Der Sondermaut- Vorschlag regt auf

Webmaster, 8. August 2008 | Politik, Pressespiegel

aus Kleine Zeitung 7.August 2008
KARIN HAUTZENBERGER – mit freundlicher Genehmigung

Wirtschaftskammer-Präsident Christoph Leitl will großzügige Tunnel auf S 37, aber mit einer Maut.

Unterflurtrassen fordern zahlreiche Anrainer der geplanten Schnellstraße S 37 zwischen Klagenfurt und Judenburg, um künftig vor Lärm und Abgasen geschützt zu sein. Dass man von der Asfinag einen optimalen Schutz für die Bevölkerung fordern müsse, darin sind sich Wirtschaftskammer Österreich Präsident Christoph Leitl und der Kärntner Landeshauptmann Stellvertreter Gerhard Dörfler einig. Bei den Nutzungskosten für diese Strecke scheiden sich aber die Geister.
Bei einer Diskussion zur S 37 in der Steiermark regte Leitl nämlich an, die geforderten Tunnel mit einer Sondermaut zu belegen. Das regt Dörfler auf. Er lehnt eine „Bemautung zusätzlich zum Road Pricing strikt ab.“ Dass gerade Leitl diese Idee aufgebracht hat, wundert Dörfler, da er durch eine zusätzliche Maut eine Schwächung des Wirtschaftsstandortes Mittelkärnten befürchtet: „Jedes Produkt, das aus der Region kommt oder in die Region geliefert wird, würde teurer.“

Leitl hingegen argumentiert, dass man auch die touristischen Regionen schützen müsse: „Sie können versichert sein, dass mir die wirtschaftliche Entwicklung der Region Mittelkärnten ein wichtiges Anliegen ist.“ Auf der anderen Seite wolle er aber den Menschen in der Tourismusregion im Bezirk Murau „Existenzsorgen“ nehmen.
Einen Tunnel mit Sondermaut hat auch das „Transitforum Naturpark Grebenzen“ gefordert.
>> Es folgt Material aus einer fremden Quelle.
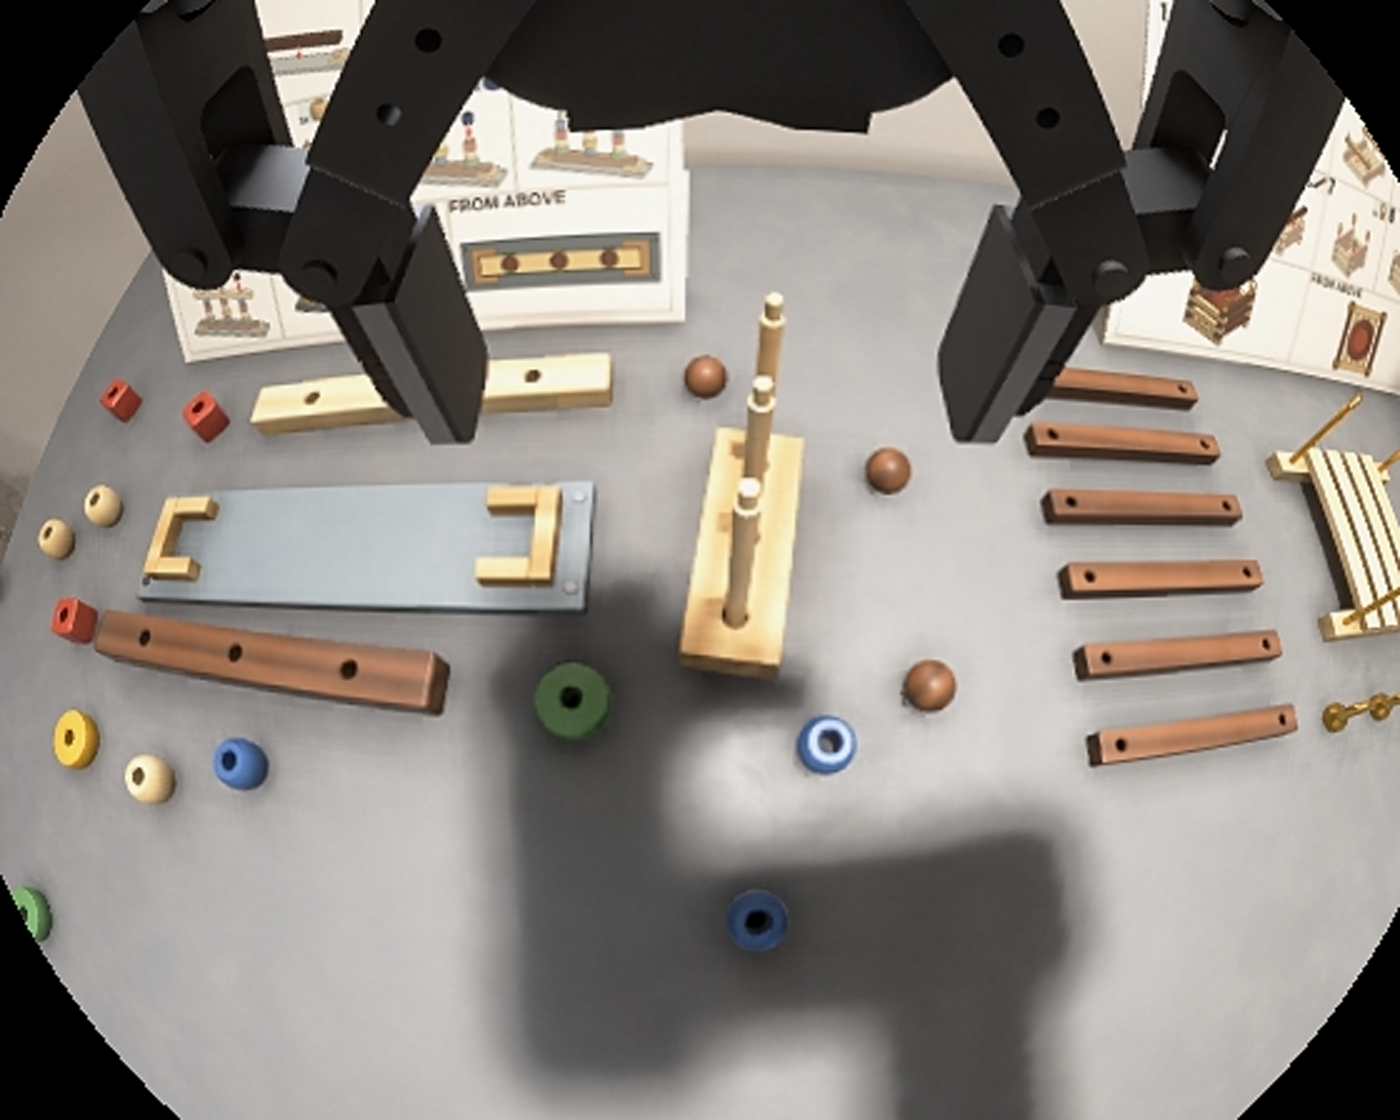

Damit will man dem befürchteten Transitverkehr Einhalt gebieten. So einfach sei dies aber nicht, so Dörfler: „Eine Sondermaut ist nur für alle Straßennutzer möglich.“ Dann müssten also auch die Anrainer zahlen.
 

ANGEMERKT – Danke, Asfinag!

Seit man auf der S 37 von St. Veit bis Klagenfurt eine Vignette braucht, sind viele Autofahrer verärgert. Zum Glück reagiert die Asfinag: Auf der neuen Anzeigetafel bei Maria Saal bedankt sich die Asfinag unter anderem für die Maut. Super! Deshalb stört es keinen mehr, wenn er für eine schmale Straße, die streckenweise nach wie vor Spurrillen hat, zahlt. Danke, aber veräppeln können sich die Autofahrer selbst!
Karin Hautzenberger
 

LESERBRIEF – Verkehr statt Erholung

zu „Tourismus hofft auf Rekord…“, 4.8.2008:
Hoffen auf Rekordsaison – das muss man in der Zukunft wohl abschreiben, falls die S 37 zur Transitstrecke ausgebaut wird! Das bedeutet zehntausende Pkw und vor allem Lkw mehr queren den Kärntner Zentralraum, am Wörthersee entlang – welch eine Idylle für die Gäste, die den Wunsch nach intakter Natur, frischer Luft und Seele baumeln lassen haben. Unsere Politiker mögen endlich gegen dieses Projekt Stellung beziehen!
Mag. Dr. Gabriele Andorfer, Maria Saal
 

LESERBRIEF – Die Bevölkerung hat den Scherben auf

zu “Sondermaut-Vorschlag regt auf” 7.08.2008 (unveröffentlicht)
Wann endlich werden einige hochrangige Politiker begreifen, dass mit dem geplanten durchgehenden vierspurigen Ausbau der B317 zwischen Judenburg bis Klagenfurt eine besonders für den LKW Verkehr attraktive Transitroute gebaut wird? Die Beschwichtigungsversuche, Verkehrsleitsysteme oder Sondermaut werden den Transit verhindern, werden wie Seifenblasen zerplatzen. In der EU wird ein Beschluss mit einfacher Mehrheit ausreichen und schon sind S36 und S37 im transeuropäischen Strassennetz aufgenommen – für die europäische Frächter Lobby ein Kinderspiel. Die Sondermaut zur Verhinderung des Transitverkehrs auf der S37 können sich dann die österreichischen Verkehrs Politiker “auf den Hut stecken”, wie am Brenner. Die Bevölkerung entlang der Strecke hat dann dafür “den Scherben auf”.